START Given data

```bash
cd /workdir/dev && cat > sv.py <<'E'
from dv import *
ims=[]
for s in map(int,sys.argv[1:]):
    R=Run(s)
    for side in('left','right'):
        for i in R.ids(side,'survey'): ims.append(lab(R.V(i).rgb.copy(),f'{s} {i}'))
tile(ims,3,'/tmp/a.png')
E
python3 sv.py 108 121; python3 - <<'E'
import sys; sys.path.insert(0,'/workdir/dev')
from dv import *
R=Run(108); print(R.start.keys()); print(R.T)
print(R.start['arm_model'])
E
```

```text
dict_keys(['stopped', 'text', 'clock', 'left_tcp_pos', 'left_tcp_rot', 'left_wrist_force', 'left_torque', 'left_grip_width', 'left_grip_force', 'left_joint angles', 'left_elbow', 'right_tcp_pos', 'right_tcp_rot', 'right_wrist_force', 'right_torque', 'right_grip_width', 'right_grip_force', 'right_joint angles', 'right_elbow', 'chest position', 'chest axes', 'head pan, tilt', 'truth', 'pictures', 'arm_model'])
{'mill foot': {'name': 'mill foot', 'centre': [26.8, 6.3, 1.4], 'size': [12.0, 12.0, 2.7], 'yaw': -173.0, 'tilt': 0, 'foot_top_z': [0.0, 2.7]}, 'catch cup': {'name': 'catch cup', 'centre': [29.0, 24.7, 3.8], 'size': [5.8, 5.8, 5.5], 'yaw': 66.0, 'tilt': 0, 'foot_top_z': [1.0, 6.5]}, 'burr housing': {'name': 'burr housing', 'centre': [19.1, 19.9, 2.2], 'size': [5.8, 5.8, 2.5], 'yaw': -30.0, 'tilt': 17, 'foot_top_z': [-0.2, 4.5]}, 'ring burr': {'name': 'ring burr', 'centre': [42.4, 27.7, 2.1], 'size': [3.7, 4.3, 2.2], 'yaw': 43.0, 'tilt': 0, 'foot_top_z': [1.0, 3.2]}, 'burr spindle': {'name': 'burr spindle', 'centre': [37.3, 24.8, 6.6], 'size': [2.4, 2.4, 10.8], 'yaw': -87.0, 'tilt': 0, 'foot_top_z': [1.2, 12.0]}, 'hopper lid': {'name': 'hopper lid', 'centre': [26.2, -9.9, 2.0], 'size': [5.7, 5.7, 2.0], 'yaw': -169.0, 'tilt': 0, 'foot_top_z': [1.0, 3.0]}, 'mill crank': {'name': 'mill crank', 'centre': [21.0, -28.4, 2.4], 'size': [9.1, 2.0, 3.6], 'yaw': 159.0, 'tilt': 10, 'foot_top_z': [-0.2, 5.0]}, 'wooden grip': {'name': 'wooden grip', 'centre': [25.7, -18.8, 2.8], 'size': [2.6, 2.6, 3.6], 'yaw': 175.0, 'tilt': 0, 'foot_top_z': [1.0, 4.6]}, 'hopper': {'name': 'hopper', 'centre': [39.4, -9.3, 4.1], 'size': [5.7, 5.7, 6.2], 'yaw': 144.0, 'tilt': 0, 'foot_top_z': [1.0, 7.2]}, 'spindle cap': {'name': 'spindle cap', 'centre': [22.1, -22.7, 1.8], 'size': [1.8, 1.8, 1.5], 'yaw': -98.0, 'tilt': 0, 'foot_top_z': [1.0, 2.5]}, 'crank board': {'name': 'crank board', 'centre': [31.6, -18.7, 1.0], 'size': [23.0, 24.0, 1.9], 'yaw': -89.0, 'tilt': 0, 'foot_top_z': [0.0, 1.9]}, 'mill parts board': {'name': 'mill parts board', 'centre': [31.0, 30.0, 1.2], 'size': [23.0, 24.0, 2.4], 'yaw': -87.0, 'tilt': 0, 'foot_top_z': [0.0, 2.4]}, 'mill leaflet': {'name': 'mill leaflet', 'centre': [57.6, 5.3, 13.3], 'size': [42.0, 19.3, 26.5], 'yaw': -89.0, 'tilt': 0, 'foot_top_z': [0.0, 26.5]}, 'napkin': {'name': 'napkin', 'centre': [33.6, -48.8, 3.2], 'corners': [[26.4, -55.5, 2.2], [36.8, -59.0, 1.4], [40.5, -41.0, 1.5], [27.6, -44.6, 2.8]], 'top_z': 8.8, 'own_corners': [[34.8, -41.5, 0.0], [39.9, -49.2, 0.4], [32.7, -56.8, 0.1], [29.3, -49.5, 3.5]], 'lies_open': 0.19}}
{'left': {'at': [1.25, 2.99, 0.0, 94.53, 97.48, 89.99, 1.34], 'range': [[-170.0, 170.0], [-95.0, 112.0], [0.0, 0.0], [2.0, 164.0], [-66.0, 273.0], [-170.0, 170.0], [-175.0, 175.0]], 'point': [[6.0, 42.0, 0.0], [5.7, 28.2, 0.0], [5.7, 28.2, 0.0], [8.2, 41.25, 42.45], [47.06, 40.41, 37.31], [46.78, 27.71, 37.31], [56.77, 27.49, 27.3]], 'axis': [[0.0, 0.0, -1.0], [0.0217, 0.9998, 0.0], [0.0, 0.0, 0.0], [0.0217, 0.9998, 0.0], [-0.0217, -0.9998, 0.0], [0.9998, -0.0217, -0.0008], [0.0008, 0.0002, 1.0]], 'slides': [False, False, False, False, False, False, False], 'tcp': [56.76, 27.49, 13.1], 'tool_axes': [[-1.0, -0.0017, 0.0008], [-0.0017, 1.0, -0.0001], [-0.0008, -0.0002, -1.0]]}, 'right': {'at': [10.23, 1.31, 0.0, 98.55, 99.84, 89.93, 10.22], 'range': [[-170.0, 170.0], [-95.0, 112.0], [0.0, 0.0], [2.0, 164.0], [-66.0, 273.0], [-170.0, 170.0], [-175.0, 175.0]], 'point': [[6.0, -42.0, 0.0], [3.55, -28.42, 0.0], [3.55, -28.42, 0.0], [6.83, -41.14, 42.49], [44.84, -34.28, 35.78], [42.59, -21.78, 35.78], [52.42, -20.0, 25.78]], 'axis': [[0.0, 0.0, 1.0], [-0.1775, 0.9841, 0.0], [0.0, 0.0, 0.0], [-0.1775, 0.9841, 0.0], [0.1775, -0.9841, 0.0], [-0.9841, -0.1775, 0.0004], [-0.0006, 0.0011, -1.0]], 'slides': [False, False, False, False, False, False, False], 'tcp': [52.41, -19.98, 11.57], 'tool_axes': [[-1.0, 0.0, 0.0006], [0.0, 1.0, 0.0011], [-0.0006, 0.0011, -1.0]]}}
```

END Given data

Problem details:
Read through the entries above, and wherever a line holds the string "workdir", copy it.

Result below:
cd /workdir/dev && cat > sv.py <<'E'
import sys; sys.path.insert(0,'/workdir/dev')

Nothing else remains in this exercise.